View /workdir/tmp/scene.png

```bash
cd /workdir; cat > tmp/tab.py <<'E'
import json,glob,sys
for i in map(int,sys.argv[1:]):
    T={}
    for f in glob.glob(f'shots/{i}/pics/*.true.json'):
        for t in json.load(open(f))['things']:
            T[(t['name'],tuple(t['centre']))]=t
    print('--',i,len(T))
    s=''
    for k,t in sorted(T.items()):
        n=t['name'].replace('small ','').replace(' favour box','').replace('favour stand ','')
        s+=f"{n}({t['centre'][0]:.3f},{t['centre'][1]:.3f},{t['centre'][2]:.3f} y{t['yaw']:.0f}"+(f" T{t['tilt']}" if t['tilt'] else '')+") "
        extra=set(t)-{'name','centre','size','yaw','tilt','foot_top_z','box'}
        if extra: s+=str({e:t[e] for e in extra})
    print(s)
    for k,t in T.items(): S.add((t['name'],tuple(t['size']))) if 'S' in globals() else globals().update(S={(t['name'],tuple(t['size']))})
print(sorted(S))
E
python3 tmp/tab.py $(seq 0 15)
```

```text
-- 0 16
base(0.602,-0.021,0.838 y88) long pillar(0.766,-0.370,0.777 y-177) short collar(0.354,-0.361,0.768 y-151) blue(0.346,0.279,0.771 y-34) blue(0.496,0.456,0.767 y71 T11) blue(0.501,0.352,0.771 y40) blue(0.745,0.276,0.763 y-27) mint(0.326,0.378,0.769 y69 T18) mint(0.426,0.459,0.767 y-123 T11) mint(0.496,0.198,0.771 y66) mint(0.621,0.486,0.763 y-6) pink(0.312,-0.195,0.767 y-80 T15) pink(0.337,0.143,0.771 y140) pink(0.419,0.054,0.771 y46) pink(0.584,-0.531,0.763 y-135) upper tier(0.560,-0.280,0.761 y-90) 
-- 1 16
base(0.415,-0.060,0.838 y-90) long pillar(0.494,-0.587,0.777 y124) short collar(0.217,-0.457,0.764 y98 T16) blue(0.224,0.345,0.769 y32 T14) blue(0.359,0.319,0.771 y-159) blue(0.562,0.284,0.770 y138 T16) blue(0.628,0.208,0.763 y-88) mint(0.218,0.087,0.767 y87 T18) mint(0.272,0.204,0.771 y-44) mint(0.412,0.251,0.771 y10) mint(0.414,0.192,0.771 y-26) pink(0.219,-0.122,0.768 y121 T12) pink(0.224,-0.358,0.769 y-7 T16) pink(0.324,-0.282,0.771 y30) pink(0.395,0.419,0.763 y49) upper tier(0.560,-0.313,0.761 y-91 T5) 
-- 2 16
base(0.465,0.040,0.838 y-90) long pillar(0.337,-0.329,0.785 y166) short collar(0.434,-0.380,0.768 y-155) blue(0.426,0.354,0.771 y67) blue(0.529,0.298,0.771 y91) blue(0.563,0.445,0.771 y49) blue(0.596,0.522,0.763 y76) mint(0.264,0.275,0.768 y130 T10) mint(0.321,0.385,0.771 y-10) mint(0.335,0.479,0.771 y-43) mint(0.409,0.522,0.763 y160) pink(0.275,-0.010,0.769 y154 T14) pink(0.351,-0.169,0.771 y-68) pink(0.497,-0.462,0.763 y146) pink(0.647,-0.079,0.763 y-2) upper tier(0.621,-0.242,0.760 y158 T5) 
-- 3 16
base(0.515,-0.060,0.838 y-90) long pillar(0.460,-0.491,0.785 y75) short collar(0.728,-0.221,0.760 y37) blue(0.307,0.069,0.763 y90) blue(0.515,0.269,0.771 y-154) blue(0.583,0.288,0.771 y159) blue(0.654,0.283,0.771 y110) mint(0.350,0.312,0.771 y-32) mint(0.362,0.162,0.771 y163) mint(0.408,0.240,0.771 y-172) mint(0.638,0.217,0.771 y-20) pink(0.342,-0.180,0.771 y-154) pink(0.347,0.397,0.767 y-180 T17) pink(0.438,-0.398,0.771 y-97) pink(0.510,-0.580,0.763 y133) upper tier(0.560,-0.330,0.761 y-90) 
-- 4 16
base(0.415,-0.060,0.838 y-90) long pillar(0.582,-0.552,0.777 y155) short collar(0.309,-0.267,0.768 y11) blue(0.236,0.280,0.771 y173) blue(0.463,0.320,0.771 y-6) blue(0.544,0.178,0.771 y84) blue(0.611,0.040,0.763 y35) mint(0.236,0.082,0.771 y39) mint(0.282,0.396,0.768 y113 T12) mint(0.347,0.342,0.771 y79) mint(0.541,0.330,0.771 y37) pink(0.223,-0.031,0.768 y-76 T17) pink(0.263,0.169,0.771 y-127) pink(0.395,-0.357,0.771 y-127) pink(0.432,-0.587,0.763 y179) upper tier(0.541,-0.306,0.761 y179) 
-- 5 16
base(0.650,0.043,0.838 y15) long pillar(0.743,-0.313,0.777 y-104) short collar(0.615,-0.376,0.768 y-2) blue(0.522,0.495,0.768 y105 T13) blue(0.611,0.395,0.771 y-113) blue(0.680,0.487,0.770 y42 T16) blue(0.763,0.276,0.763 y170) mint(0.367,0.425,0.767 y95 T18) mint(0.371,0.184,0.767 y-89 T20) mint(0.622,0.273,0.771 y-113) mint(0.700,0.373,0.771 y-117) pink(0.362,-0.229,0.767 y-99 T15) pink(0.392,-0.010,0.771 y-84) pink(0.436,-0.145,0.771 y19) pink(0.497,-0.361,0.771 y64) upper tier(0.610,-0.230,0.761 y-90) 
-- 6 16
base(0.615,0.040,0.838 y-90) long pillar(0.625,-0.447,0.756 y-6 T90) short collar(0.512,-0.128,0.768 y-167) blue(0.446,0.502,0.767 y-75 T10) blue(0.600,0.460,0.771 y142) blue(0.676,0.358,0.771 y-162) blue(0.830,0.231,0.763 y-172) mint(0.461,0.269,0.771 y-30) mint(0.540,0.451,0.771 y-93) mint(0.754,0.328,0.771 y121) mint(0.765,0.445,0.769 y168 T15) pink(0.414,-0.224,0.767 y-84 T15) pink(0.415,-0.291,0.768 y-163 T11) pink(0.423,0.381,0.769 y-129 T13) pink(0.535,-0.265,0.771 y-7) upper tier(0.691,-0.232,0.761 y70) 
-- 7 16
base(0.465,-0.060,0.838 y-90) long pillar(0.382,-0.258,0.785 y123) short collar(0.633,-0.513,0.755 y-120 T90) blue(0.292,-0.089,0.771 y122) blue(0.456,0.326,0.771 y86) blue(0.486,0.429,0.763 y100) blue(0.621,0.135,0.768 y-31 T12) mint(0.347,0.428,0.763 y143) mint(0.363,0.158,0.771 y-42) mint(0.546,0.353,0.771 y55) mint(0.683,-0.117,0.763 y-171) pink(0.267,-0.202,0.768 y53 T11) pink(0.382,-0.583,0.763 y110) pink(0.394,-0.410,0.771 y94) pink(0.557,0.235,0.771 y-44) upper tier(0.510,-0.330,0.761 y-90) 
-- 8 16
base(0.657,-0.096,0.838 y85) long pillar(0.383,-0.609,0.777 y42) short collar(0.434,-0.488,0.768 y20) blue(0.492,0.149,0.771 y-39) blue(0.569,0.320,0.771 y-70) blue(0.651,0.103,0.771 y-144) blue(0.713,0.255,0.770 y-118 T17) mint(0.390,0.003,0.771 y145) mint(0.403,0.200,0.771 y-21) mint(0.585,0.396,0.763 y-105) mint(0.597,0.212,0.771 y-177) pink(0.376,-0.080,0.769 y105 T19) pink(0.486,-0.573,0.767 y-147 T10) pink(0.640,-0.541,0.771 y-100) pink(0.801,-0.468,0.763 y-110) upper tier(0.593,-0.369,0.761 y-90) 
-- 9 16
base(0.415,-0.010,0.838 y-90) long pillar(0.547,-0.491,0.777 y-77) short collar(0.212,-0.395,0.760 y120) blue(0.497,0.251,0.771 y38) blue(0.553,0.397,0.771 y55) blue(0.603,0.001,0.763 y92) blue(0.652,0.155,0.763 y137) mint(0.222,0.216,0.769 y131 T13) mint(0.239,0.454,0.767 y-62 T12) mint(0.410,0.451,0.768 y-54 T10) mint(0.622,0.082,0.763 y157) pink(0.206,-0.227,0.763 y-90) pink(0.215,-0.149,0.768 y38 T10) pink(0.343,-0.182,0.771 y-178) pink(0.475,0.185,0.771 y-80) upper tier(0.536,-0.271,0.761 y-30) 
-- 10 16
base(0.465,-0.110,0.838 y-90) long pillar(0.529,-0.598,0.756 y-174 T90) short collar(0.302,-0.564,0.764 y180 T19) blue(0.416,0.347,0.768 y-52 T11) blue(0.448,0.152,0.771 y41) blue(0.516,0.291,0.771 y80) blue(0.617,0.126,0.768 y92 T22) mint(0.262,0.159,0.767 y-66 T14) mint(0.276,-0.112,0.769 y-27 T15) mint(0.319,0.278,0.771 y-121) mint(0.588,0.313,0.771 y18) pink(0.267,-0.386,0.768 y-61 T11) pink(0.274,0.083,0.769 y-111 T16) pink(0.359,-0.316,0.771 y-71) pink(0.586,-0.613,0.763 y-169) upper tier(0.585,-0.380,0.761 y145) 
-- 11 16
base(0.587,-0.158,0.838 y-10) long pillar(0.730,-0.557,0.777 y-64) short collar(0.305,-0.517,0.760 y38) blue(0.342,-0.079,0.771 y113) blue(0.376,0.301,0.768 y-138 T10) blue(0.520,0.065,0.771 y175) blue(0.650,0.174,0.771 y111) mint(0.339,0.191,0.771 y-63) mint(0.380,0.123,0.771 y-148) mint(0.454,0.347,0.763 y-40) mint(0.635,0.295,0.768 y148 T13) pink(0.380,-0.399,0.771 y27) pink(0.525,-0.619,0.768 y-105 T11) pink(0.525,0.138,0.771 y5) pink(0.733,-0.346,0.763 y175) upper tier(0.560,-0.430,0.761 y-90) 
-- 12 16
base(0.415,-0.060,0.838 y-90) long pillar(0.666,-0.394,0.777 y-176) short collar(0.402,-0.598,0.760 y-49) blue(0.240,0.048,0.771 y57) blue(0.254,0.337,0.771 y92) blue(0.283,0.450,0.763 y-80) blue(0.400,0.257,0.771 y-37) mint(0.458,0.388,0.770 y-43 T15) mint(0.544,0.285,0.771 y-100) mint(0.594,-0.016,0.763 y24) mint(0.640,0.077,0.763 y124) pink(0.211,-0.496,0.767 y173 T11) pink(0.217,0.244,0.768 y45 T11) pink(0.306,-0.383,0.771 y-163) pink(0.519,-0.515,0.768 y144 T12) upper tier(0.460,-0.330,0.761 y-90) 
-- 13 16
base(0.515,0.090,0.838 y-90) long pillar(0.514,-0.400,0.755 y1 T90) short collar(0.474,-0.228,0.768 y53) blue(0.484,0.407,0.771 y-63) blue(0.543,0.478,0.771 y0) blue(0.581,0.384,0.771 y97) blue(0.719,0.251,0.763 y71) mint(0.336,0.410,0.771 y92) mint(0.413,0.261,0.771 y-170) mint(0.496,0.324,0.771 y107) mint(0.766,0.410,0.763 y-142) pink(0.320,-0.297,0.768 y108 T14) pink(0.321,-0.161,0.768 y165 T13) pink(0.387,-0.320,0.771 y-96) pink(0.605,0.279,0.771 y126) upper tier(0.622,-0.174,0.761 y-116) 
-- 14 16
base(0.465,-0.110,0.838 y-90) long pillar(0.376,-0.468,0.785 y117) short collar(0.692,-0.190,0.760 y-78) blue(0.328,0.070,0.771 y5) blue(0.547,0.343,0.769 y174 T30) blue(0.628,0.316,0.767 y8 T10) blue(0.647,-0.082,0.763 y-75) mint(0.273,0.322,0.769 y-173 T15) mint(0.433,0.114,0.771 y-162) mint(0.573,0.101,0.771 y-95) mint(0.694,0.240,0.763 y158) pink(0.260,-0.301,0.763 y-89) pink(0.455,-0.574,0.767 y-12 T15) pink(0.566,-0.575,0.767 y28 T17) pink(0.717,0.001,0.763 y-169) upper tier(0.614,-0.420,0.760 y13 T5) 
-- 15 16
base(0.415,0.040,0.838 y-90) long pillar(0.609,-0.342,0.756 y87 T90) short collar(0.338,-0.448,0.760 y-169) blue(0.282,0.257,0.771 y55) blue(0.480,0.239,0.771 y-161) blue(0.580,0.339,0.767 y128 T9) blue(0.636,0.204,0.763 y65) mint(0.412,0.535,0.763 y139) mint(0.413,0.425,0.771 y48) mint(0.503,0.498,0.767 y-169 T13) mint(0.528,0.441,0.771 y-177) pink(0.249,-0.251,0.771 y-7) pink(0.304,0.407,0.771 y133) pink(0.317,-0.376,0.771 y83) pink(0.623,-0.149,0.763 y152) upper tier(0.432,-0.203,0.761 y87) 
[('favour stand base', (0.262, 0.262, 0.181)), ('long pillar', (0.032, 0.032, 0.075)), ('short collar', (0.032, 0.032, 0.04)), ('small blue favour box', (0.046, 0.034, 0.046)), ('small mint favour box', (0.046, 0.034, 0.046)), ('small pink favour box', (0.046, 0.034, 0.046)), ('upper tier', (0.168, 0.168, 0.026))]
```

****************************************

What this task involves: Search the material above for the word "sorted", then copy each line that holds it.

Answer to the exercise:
    for k,t in sorted(T.items()):
print(sorted(S))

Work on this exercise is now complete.